Questa incipiente rivoluzione del software è alla base della tesi di investimento di Radical Ventures, un fondo di capitale di rischio con sede a Toronto. Il software si sta sviluppando dall’essere un prodotto statico hard-coded che viene periodicamente spedito in uno che è alimentato da algoritmi di apprendimento AI e in continua evoluzione quasi in tempo reale, mi dice Jordan Jacobs, co-fondatore di Radical. “Ogni bit di software sarà sostituito dal software AI nel prossimo decennio. Ciò avrà un enorme impatto economico”.

Due punti interrogativi aleggiano su questo ottimismo. In primo luogo, non è ancora chiaro se il software in continua evoluzione accelererà l’obsolescenza tecnologica, richiedendo alle aziende di installare nuovo hardware e riqualificare i dipendenti – che alcuni ricercatori accusano di scarsa produttività dopo una svolta tecnologica – o ridurla in modo significativo.

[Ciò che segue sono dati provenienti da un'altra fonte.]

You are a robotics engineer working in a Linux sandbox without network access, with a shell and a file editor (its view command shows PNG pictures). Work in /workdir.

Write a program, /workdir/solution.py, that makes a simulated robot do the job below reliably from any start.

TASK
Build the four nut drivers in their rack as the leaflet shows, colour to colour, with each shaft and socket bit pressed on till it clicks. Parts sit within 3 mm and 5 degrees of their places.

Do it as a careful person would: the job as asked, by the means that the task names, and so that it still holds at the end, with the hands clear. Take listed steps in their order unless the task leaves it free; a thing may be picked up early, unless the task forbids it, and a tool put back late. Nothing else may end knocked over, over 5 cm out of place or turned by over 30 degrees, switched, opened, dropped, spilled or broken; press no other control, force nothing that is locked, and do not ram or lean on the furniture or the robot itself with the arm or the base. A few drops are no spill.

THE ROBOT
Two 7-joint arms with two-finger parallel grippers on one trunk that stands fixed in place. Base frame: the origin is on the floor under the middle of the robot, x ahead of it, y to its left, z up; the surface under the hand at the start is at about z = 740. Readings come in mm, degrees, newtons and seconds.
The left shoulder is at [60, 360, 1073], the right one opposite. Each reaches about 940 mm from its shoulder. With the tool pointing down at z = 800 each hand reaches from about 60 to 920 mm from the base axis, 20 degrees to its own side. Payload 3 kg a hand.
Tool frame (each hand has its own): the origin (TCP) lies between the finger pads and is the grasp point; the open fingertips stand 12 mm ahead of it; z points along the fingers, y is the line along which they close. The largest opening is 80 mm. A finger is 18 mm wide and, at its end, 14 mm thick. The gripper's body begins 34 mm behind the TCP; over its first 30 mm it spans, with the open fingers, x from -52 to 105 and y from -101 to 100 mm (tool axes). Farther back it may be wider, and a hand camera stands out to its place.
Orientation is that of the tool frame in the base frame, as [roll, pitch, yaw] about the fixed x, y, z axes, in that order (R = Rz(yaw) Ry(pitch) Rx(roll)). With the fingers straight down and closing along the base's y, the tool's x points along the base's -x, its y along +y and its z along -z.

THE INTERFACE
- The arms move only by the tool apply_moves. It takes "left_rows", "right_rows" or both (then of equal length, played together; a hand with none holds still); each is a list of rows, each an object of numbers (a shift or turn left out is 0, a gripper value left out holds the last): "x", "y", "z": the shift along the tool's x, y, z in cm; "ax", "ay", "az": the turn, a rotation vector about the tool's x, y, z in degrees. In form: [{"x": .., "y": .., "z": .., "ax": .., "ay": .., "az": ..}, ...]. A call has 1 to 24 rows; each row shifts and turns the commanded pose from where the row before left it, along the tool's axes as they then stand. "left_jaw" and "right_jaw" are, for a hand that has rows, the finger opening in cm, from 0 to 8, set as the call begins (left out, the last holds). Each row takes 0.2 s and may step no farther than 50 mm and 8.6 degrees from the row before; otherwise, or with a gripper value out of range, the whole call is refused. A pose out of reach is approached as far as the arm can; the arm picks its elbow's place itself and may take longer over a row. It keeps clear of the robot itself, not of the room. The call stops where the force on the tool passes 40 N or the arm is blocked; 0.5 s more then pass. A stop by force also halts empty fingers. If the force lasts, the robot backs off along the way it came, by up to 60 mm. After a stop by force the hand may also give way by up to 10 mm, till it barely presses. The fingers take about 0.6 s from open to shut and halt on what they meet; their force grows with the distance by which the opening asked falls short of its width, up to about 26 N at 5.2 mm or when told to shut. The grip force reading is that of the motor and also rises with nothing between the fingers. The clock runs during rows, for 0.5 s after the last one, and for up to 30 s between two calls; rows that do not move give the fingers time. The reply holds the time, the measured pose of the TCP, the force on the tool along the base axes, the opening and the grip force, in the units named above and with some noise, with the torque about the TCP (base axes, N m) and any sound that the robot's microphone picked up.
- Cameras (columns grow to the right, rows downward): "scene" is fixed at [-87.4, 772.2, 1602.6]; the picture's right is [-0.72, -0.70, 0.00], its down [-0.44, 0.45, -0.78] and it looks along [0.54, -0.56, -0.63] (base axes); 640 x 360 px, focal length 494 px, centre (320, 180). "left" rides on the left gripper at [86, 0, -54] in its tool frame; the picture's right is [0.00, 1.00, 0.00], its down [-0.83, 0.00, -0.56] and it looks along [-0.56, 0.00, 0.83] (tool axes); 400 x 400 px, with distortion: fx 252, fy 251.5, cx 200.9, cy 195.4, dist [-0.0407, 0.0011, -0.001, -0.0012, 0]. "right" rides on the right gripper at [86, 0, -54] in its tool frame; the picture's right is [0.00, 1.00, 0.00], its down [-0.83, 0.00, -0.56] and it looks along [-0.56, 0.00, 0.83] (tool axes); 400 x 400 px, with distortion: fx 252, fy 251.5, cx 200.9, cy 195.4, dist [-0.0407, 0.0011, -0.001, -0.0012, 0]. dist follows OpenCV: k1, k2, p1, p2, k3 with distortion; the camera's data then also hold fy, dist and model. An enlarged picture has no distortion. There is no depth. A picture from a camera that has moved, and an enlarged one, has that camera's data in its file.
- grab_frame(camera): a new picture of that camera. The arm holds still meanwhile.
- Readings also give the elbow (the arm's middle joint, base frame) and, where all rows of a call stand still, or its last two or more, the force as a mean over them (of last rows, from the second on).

In altre parole, l’intelligenza artificiale generativa riuscirà a frenare o ad attenuare l’adozione umana della tecnologia? In secondo luogo, l’IA generativa creerà una nuova forma perniciosa di “debito tecnico” che richiederà ai programmatori umani di rielaborare il software per eliminare i bug scritti dalla macchina?

Come ha scritto un lettore di FT, la natura altamente imperfetta dell’IA generativa rischia di capovolgere il mondo dell’informazione. Oggi presumiamo che la maggior parte dei contenuti digitali sia accurata e utilizziamo i fact checker per identificare e correggere il materiale falso. Nel mondo dell’IA post-generativa, dobbiamo presumere che tutti i contenuti siano potenzialmente imperfetti e impiegare cercatori di verità per verificare le fonti igieniche. Attendo la prima e-mail da una start-up che sostenga che la ricerca della verità è un nuovo fantastico caso d’uso per l’IA generativa.